I hope I haven't forgotten anyone, but if I have, just add a comment with your URL and then we'll know about you too. 

Mentoring Matters - To Everyone....

Mentoring matters - and is important and rewarding - to both the person being mentoring and the person doing the mentoring.  It's not something that can really be successfully institutionalized in any company, but when it happens "for real", it's a crucial and life-changing experience for both people.  And we all ought to look for ways to nurture the environment and circumstances which actually DO make it happen spontaneously.   

Last week I had cocktails with a woman with whom I suppose I have a kinda mentoring relationship.  She works for a different firm than me - a larger, perhaps objectively, more prestigious firm than my current firm - but I feel lots of pride and satisfaction that I helped her get the interview with that firm.  I know she had to "win" the interview and that her standing and success at that firm now are all hers, but it makes me feel good that she has done so well and that I can still give her useful advice about how to maximize her success.

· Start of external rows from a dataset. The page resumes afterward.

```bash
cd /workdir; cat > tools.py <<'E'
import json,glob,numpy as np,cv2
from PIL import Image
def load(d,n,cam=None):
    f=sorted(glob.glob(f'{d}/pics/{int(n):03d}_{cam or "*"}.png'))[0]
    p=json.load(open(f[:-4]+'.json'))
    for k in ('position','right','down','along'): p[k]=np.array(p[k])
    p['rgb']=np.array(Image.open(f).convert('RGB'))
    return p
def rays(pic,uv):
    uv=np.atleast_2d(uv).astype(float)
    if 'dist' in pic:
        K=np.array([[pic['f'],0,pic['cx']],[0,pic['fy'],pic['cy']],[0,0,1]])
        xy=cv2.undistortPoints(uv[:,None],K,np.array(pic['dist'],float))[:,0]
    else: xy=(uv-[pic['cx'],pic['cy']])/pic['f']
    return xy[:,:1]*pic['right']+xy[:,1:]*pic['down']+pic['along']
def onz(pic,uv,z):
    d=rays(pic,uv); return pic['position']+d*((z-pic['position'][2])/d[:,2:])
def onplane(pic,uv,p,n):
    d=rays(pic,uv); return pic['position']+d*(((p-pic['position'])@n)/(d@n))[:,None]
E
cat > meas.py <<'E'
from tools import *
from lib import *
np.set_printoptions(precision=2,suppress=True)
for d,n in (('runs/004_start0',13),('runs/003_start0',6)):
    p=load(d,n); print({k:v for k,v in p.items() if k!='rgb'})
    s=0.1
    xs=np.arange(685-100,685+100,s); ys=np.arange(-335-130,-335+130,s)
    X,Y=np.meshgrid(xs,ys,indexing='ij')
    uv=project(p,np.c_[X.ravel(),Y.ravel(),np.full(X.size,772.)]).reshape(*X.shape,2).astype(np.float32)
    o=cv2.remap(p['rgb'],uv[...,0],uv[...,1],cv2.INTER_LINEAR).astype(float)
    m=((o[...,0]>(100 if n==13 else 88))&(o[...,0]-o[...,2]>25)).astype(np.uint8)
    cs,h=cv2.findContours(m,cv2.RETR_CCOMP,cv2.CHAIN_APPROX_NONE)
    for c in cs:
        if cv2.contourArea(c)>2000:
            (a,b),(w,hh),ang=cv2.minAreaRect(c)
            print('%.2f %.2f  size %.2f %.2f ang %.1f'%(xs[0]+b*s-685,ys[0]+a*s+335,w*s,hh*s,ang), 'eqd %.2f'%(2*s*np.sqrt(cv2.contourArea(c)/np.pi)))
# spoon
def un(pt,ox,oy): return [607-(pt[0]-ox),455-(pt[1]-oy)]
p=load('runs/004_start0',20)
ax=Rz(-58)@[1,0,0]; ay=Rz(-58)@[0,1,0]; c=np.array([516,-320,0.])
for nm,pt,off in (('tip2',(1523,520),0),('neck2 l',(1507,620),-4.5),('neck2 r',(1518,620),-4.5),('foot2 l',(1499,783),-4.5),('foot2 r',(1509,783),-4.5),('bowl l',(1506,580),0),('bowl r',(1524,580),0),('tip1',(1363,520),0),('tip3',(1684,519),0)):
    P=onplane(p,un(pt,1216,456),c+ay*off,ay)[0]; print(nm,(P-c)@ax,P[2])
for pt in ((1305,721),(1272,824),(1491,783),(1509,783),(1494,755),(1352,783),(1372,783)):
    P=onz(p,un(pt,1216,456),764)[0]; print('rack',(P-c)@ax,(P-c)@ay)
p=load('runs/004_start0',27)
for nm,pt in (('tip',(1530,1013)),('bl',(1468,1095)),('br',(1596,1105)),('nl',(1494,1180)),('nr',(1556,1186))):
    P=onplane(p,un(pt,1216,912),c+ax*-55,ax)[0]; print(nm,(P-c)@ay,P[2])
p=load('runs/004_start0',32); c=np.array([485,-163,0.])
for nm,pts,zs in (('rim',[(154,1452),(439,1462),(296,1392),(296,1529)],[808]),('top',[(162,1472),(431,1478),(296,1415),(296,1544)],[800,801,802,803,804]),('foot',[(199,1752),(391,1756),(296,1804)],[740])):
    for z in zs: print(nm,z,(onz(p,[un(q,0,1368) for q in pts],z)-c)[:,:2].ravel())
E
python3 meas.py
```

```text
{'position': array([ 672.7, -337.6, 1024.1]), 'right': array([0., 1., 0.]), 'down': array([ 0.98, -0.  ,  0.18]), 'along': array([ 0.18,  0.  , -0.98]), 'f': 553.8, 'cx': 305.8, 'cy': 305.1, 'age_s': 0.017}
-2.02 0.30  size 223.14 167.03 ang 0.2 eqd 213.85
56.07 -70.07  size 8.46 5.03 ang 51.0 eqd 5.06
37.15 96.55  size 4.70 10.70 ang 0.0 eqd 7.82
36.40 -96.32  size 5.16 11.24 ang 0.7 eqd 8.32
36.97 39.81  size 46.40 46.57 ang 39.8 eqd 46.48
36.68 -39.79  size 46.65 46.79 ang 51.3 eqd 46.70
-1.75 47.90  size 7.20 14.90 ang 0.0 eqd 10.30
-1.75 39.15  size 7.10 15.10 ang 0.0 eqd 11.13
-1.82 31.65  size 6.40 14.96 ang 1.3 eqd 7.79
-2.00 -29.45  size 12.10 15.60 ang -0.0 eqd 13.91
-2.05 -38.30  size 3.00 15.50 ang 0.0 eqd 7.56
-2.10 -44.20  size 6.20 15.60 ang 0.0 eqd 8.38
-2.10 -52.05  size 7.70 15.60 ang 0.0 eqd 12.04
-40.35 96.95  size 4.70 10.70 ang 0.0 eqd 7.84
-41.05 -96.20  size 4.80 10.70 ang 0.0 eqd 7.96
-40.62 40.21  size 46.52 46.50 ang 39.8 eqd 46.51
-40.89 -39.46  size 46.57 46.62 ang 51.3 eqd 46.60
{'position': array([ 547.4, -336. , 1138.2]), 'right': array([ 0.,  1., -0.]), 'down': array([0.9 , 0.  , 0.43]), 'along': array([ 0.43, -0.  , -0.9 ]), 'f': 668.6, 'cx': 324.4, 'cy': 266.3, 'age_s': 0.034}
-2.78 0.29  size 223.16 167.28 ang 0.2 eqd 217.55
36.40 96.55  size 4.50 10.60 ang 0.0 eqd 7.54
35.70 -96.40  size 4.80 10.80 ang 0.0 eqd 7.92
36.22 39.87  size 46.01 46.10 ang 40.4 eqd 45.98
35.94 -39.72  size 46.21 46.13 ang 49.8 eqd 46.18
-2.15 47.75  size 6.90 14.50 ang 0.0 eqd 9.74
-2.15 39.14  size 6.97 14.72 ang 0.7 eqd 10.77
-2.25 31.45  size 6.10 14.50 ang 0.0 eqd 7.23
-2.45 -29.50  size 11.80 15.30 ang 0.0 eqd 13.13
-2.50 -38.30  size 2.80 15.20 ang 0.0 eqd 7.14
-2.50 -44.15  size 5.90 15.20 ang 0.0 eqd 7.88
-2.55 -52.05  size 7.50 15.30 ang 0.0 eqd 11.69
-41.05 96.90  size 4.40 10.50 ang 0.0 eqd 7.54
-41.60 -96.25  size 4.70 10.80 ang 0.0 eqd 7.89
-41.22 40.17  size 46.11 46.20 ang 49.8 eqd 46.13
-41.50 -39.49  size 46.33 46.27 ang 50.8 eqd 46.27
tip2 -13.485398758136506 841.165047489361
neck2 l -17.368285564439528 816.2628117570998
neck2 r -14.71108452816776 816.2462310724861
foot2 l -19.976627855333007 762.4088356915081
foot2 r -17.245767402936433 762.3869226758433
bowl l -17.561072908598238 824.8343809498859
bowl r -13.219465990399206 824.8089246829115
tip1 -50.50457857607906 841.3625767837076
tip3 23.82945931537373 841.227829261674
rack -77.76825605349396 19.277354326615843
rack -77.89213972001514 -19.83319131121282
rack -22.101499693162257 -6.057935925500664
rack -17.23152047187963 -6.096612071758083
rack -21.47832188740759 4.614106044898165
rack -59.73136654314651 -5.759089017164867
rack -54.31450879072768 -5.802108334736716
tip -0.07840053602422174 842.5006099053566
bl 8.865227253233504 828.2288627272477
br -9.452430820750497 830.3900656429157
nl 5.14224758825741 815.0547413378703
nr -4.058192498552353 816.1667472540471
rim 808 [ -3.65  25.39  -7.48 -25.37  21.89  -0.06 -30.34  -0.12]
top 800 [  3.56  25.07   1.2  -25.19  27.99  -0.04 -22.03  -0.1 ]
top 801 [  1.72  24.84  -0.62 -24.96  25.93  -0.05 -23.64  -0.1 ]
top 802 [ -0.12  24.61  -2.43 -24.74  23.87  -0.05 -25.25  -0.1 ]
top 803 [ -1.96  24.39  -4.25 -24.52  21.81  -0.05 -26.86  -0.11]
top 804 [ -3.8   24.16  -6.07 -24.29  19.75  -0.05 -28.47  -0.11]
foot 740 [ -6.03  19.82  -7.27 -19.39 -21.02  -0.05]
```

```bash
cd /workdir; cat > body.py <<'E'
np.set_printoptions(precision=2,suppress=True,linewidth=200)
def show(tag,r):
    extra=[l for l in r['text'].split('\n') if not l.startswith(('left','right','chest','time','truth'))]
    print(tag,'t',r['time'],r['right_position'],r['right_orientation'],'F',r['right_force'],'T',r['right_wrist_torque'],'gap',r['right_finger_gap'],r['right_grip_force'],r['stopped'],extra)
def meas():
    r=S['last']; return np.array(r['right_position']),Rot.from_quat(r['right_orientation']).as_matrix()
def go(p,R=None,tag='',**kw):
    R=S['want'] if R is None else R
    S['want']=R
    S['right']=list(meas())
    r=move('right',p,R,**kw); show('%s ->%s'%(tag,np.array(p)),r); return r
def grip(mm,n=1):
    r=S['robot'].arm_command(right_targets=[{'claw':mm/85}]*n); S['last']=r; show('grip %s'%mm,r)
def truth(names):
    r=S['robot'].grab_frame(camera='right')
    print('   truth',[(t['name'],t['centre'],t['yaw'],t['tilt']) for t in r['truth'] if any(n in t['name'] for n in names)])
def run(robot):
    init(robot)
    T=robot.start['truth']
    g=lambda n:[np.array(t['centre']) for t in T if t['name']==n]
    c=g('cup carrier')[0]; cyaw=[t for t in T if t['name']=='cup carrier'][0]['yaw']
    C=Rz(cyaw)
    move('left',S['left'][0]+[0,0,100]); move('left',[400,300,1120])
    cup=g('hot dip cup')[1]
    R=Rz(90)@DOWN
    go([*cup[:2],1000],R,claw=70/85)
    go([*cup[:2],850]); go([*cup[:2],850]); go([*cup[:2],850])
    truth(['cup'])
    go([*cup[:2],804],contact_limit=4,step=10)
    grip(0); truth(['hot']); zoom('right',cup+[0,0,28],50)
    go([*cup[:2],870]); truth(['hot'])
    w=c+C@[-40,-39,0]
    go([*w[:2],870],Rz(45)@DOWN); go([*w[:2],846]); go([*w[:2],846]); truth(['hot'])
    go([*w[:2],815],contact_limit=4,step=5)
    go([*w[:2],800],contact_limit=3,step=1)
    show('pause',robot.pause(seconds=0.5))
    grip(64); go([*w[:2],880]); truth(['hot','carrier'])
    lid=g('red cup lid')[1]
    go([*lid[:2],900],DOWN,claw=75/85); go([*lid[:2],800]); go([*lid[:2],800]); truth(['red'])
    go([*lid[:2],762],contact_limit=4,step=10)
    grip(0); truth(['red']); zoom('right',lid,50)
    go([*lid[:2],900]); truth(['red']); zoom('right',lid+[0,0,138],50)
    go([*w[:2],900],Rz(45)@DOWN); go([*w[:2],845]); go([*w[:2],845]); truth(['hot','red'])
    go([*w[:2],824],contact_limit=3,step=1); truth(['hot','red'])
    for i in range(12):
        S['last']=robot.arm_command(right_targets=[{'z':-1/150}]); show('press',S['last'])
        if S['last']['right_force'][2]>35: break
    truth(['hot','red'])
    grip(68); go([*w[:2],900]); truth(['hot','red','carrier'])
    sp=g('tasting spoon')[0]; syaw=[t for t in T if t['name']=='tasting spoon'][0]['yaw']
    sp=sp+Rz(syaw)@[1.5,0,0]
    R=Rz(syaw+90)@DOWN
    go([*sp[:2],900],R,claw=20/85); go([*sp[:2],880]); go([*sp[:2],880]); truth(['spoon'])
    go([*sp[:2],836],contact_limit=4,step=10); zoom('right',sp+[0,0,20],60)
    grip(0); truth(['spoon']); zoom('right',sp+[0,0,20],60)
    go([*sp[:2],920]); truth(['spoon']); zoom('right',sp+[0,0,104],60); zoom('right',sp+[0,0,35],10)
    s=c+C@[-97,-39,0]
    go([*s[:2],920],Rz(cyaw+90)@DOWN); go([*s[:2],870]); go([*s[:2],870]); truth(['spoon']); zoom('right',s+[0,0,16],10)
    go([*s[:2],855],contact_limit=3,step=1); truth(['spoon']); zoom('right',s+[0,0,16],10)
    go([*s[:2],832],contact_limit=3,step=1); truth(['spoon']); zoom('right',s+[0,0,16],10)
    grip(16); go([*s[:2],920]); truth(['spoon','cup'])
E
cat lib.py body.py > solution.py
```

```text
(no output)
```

My Mentors.  In about a year and a month, I will turn the big 5-0.  So I suppose it makes sense that I've been in a "taking stock" mood lately and thinking, among other topics, about the whole mentoring thing.  As I talk with other lawyers, both contemporaries and younger attorneys, I've begun to realize EXACTLY how fortunate I've been in my career when it comes to having always had people along the way who were both willing and able to show me how to become the "right" sort of lawyer.

As I've moved along in my own career, I've become especially appreciative of the "non-billable" intangible aspects of being that certain kind of lawyer which today I am truly proud of being every day.  These exceptional individuals taught me every day in both their word and deed what I really wanted to be, and should be, when I finally became a "grown-up" lawyer.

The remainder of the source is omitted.